Columna de Antonio Díaz Araujo: Ciudadano empoderado versus inversionistas

 

Como sociedad hemos evolucionado, para algunos poco, para otros demasiado. Cada uno es libre de elegir en esta regla el valor que le acomoda. Lo que es indiscutible es que se ha instalado tendencia, yo la llamo: el fenómeno del ciudadano empoderado. Es una corriente que impulsa comunidades en base a objetivos muy básicos o esenciales que buscan que su reclamo o bandera, que juzgan importante, reciba el reconocimiento adecuado en la arena política y pública. Mi primer encuentro con este tipo de organización fue en 2003 cuando un grupo de vecinos del Lago Tahoe, en Estados Unidos, inició una batalla legal por el aumento de contribuciones que consideraban injustas. Un juicio que duró décadas y terminó por favorecer a los propietarios. La composición de la gente que inició la batalla legal era de jubilados, altamente calificados, ya fuera del sector laboral, que contaban con todo el tiempo del mundo para litigar contra el Estado.

En Chile no es la excepción, y estos hechos se han ido acrecentando con los años. Desde “No más Alto Maipo”, Freirina, “Patagonia Libre de Represas” y un sin número de organizaciones se han enfrentado a mineras, inmobiliarias y municipios. Sin ir más lejos, en la zona donde está ubicada nuestra oficina, Ñuñoa, se acaba de paralizar un gigantesco proyecto inmobiliario luego que la Comisión de Evaluación Ambiental de la Región Metropolitana decidiera paralizar la obra denominada Egaña Comunidad Sustentable. La presión para detener esta gran inversión vino conforme a denuncias de la Unión Comunal de Juntas de Vecinos de la comuna.

Este tránsito nacional hacia una sociedad digitalizada, cada vez más educada y empoderada es algo positivo que se ubica hoy como un componente clave a la hora de evaluar previamente cualquier proyecto de inversión. Hoy es parte de los cimientos de cualquier plan que implique inversión, integrar las cuestiones sociales en los proyectos de desarrollo, lo que los técnicos llaman la evaluación del impacto social.

Esto no es nuevo, pero por así decirlo, su poder de fuego y audiencia han crecido ya que tienen más educación, más formas de conectarse, organizarse y mayor acceso a herramientas como solicitudes de transparencia. 

El camino del inversionista hoy más que nunca tiene que considerar los problemas sociales en la planificación e implementación de proyectos. El evaluar el impacto social mejora su calidad y sostenibilidad, apoya y fortalece requerimientos nacionales y locales, y mejora tanto la aceptación como la apropiación local del proyecto.

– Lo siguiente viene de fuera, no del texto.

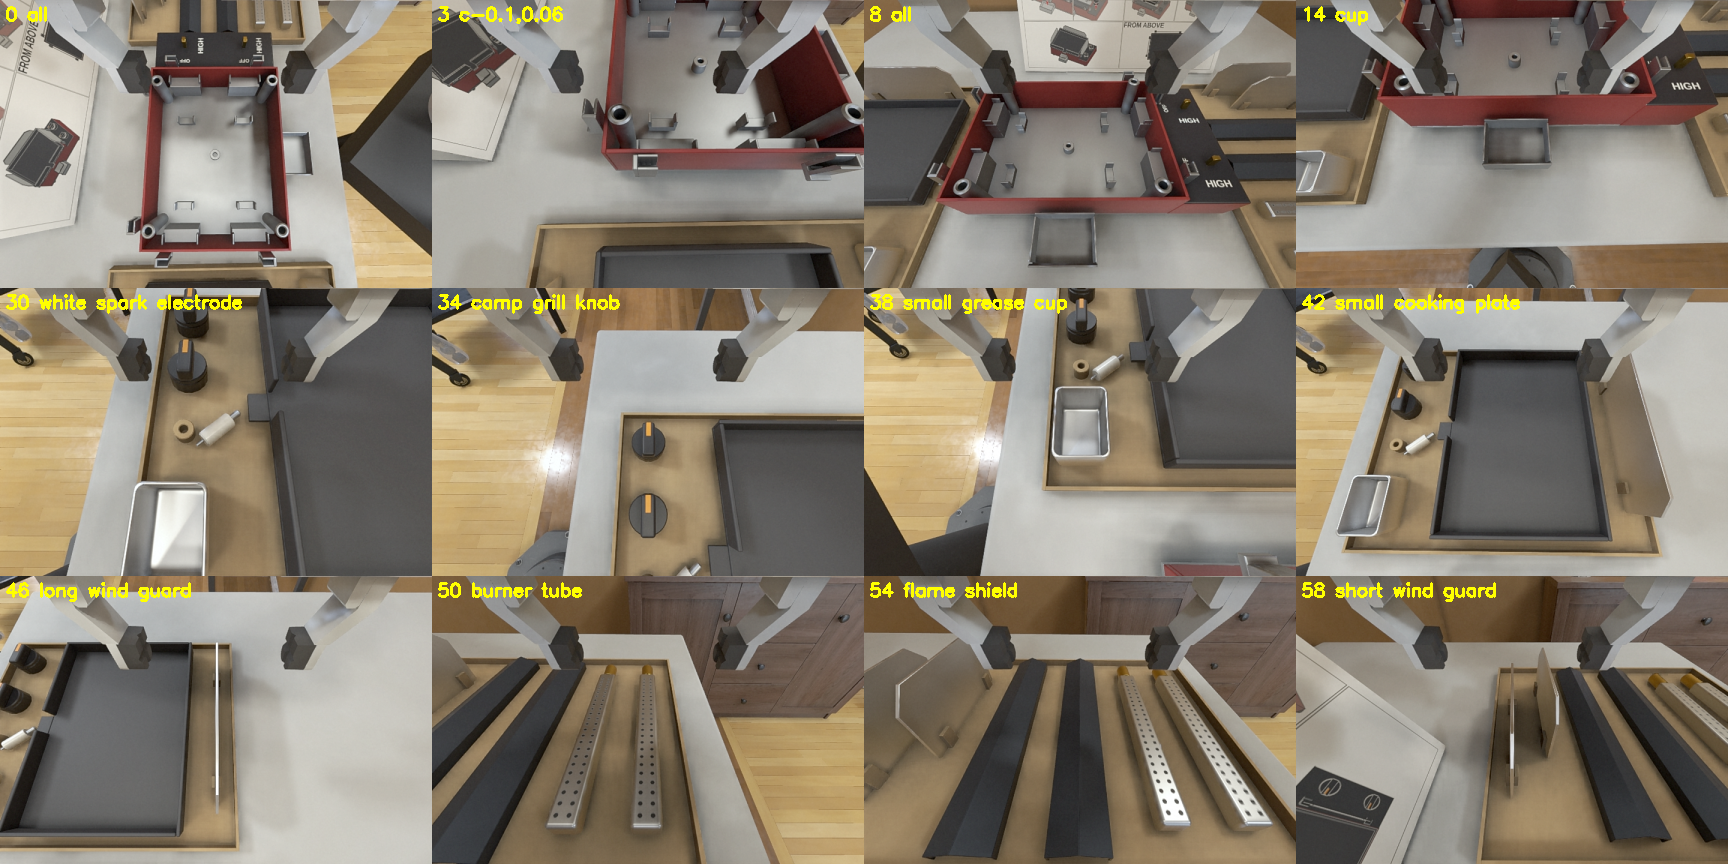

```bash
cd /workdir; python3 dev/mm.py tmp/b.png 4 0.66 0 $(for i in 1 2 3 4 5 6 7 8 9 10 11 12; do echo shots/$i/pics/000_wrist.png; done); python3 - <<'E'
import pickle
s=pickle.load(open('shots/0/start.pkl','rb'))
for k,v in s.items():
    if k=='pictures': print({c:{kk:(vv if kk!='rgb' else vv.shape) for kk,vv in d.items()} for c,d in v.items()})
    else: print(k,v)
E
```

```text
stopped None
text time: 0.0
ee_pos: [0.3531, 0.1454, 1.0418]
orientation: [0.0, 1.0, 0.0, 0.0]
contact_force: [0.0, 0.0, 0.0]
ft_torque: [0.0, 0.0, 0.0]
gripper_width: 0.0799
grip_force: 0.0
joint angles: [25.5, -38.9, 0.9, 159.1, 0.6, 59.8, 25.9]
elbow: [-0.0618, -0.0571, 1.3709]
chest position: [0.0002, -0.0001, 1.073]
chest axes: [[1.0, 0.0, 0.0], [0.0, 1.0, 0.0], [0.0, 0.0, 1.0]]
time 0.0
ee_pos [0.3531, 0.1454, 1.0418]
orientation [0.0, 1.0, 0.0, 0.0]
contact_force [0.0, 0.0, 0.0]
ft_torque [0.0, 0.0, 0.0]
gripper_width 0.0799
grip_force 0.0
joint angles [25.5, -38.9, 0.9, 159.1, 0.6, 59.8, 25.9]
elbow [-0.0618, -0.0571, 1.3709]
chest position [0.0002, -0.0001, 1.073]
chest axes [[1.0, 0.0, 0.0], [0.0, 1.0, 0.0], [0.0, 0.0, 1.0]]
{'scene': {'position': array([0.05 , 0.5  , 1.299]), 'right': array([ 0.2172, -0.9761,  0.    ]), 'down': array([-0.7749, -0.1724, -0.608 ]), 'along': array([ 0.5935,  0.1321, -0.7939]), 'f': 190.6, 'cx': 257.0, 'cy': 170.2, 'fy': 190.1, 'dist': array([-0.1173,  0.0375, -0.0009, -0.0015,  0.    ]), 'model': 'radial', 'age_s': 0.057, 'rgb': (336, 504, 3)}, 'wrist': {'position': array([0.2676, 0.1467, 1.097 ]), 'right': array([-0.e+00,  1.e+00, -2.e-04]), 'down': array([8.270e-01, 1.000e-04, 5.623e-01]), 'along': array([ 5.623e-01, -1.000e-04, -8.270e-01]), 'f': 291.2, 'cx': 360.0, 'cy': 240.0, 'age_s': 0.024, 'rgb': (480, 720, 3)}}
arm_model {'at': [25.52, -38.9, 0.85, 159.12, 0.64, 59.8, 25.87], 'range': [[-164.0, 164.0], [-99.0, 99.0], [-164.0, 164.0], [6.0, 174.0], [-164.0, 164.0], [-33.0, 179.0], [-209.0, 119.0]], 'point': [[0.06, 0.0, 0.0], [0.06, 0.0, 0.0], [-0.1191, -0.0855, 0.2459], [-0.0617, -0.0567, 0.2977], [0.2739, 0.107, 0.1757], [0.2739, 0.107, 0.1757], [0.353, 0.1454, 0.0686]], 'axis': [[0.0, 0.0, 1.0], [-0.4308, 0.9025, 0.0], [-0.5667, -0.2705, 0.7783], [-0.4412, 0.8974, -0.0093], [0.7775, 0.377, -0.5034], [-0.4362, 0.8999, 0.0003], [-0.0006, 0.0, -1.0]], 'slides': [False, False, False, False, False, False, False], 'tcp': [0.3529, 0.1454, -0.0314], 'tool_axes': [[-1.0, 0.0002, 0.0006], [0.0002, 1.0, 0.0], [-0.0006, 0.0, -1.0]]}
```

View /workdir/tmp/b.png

El considerarlos, ayuda a identificar y gestionar los potenciales impactos sociales adversos que un proyecto puede causar o a los que puede contribuir, así como a maximizar los beneficios para las comunidades locales y otros grupos de la inversión. Volviendo al proyecto paralizado en la plaza Egaña, los vecinos denuncian no haber sido notificados de un megaproyecto que afectaba gravemente la falta de luz natural por el emplazamiento de grandes moles de concreto.

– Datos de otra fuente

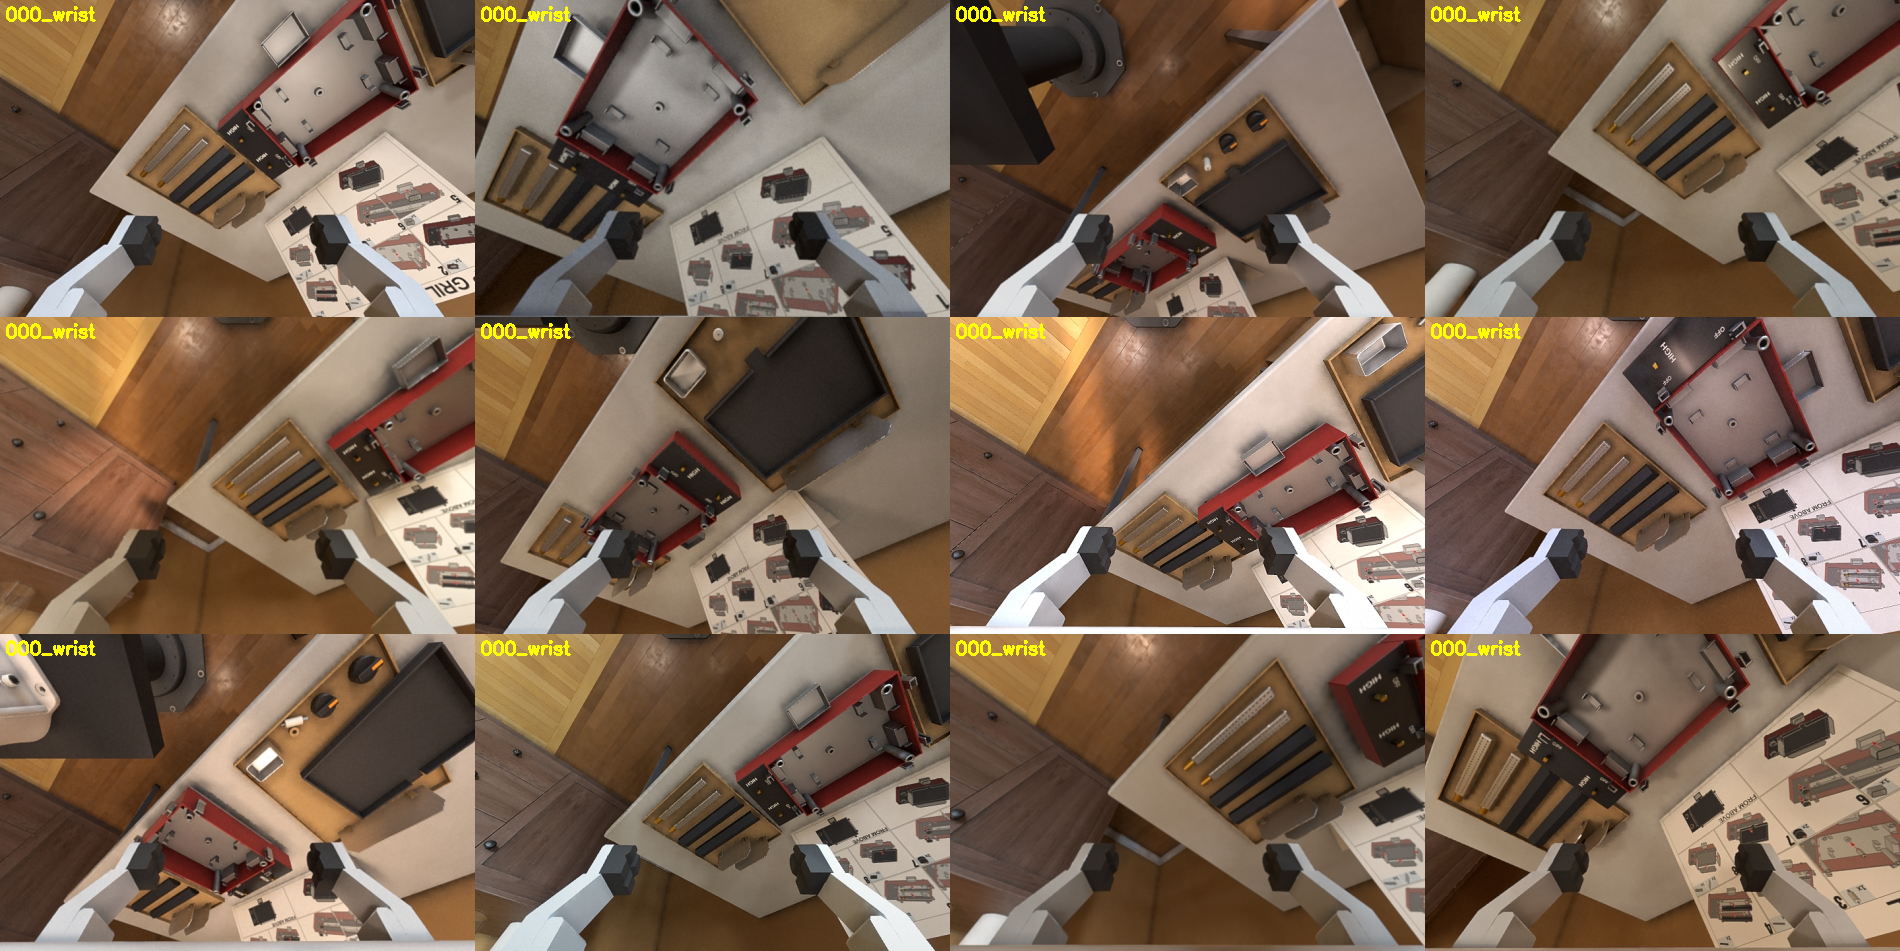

En una ciudad que crece y se densifica a velocidad del rayo, se requieren miles de roles de propiedad. Las inmobiliarias cuentan con muchos de esos terrenos, la pregunta es qué podrán construir o desarrollar ahí. Ya, al parecer, no solo importa lo que dice el plan regulador o las áreas homogéneas, sino también lo que piensan y cómo les afecta a los vecinos empoderados que impactará esa inversión.

El trabajo de saber quiénes son, qué opinan y establecer una relación con ellos parece ser parte de un trabajo que, si bien antes podía ser opcional, hoy es parte de la hoja de ruta crítica de cualquier inversionista: escuchar, entender y mantener una relación fluida y sincera con esta audiencia es parte esencial de la conexión con la comunidad. Y la tecnología no puede ser omitida como una gran aliada para lograr ese objetivo. 

Hoy no solo se pone cuesta arriba para futuros propietarios de la urbe, las tasas de interés, sino que también la factibilidad de que esos proyectos puedan llevarse a cabo en las comunidades donde se van a instalar. El papel de la sociedad civil y su rol fiscalizador –que tienen como derecho todos los ciudadanos–, debiera subir los estándares de los proyectos que se aprueban. Esta forma de interactuar con el entorno, hasta hace poco etiquetada como “de activistas”, hoy migra a ciudadanos de a pie que se sienten afectados y se empoderan en el uso del aparato estatal. Eso implica un cambio rotundo en la industria, sea cual sea, en pos de crear proyectos sostenibles tanto ambientalmente como socialmente para así promover relaciones sanas entre las empresas inversoras y la comunidad. Este sí es un cambio de paradigma para Chile.